Narayanaswamy Vishwanath
executiveAlok, again, here, one of the ask that we've been having for a long time is for the invoice matching of the e-invoicing team to go live. October was when it was made mandatory for companies with turnover over INR 500 crores, January was when it has been made mandatory for companies with over INR 100 crores and April is going to be made mandatory for everybody. That, coupled with the labor codes going live, will probably aid -- I mean, aid a lot more formalization than what you've seen before. I mean like Ashok said, some of the smaller players will probably turn a new leaf and become formal. We saw -- the informal guys could probably turn formal. But these are things which are -- which need to be done for the formalization story to continue.
Operator
operatorLadies and gentlemen, due to time constraint, we will take that as the last question. I would now like to hand the conference over to the management for closing comments.
Ashok Nedurumalli
executiveThank you. So I think, overall, like Ritu was mentioning, and we have been stating there is cautious optimism and demand coming back into the market. Overall, I think from a headcount and revenue run rate, we are going to be soon getting back to the pre-COVID level. Our free cash flow reserves have improved substantially as a function of operating cash flow and TDS refunds that we have got. We will be continuing to focus on driving margin expansion through operating leverage and the turnaround of the HR services that we have been seeing. The glide past for firm business is more or less completed. The institutional business will reinitiate activity once classroom trainings start. But clearly, we are not taking any more new mandates, and we will be exiting that to focus on corporate training activity. I think the future growth and volume increases, we will work to support through our core employee headcount.
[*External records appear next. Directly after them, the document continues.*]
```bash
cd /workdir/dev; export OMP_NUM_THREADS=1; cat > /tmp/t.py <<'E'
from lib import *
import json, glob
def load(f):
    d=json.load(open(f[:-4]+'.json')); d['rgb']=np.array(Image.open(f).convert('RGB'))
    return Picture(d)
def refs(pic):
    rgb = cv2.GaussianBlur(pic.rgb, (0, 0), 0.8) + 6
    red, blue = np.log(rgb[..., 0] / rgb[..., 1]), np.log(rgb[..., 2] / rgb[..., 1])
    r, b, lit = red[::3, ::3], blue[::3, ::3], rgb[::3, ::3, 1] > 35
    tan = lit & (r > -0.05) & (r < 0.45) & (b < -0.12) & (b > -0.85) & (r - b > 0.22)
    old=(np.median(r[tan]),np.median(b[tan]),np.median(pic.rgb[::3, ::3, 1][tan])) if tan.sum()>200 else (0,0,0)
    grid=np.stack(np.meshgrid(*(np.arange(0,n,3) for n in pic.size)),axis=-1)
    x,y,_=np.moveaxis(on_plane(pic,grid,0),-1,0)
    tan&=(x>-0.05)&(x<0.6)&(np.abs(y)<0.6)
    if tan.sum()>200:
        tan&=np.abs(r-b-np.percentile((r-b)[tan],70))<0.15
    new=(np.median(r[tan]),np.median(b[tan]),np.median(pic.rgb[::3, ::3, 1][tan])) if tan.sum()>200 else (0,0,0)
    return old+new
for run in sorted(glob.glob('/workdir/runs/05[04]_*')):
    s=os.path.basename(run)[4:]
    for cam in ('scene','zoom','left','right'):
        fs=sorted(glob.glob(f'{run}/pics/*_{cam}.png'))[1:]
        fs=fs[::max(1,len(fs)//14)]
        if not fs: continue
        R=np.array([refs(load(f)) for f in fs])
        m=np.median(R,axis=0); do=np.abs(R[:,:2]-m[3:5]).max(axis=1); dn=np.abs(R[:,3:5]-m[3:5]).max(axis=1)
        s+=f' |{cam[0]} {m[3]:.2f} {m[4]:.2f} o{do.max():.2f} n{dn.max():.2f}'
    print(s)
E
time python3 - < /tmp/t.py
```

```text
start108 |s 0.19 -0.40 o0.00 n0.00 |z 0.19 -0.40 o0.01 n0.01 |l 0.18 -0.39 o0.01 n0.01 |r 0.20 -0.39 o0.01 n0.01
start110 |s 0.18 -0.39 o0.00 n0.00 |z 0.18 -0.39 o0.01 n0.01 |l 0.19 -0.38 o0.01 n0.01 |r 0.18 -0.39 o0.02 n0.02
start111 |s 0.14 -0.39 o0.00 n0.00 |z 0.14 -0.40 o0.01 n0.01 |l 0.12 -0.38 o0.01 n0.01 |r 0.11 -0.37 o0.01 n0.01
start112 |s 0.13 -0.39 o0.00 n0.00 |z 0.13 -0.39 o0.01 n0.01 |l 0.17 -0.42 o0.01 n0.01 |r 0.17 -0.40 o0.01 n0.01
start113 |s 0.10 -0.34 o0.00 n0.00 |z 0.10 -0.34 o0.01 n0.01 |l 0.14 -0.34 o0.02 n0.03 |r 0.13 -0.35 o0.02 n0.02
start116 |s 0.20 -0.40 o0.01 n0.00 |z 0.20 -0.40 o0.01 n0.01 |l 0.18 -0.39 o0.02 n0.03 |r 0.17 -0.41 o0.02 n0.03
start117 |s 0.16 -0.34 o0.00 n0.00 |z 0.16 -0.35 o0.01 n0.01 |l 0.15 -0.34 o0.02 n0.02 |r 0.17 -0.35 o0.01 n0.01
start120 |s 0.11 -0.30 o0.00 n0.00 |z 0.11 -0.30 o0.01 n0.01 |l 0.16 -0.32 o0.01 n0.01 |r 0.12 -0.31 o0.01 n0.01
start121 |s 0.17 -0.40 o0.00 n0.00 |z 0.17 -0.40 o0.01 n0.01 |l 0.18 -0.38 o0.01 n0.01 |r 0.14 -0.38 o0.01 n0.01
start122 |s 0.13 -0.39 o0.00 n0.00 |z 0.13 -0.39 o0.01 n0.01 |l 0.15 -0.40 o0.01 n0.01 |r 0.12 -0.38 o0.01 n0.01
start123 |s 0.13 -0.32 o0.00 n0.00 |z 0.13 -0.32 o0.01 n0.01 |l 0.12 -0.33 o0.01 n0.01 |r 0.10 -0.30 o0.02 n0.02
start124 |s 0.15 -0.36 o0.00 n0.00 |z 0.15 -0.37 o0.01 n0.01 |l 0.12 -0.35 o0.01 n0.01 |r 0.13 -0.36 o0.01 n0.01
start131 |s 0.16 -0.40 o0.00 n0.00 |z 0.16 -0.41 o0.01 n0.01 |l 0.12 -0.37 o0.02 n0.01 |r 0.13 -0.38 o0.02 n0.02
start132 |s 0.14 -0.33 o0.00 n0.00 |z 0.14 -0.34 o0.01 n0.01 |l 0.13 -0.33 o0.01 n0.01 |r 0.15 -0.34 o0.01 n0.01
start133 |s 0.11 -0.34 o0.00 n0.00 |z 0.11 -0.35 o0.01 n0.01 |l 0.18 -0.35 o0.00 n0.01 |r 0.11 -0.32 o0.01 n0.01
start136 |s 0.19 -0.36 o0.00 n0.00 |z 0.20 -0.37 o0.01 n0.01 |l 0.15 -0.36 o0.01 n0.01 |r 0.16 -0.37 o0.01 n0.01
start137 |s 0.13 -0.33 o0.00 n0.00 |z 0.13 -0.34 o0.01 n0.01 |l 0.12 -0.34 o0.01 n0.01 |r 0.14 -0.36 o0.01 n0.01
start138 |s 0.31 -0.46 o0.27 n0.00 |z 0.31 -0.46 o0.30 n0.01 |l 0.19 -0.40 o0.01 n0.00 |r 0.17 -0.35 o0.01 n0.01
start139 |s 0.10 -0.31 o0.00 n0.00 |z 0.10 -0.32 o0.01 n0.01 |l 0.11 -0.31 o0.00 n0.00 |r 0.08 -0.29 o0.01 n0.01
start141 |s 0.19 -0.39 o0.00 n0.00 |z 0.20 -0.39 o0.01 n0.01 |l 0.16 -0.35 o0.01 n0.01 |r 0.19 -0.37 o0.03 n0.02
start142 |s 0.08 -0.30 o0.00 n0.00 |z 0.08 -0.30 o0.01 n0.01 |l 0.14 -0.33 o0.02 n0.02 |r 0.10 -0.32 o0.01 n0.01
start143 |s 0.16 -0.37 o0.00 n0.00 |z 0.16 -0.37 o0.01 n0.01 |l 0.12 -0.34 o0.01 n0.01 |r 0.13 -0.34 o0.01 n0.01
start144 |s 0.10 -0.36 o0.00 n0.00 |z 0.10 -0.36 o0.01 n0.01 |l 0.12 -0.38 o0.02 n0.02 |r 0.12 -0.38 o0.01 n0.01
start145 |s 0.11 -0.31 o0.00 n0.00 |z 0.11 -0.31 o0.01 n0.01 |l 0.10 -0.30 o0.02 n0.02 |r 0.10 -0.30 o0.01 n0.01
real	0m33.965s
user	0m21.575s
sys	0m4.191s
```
We don't look at any major increase in headcount happening at our end. And I think the sustaining of that growth through the current employee count will aid productivity and will support the element of margin improvement. We are quite bullish as we go forward in the current element of the market feedback. We do look to the demand sustaining, and we're driving up the numbers basis on that as we go forward. With that, thank you very much.
Rituparna Chakraborty
executiveThank you.
Operator
operatorLadies and gentlemen, on behalf of ICICI Securities Limited, that concludes this conference. Thank you for joining us, and you may now disconnect your lines.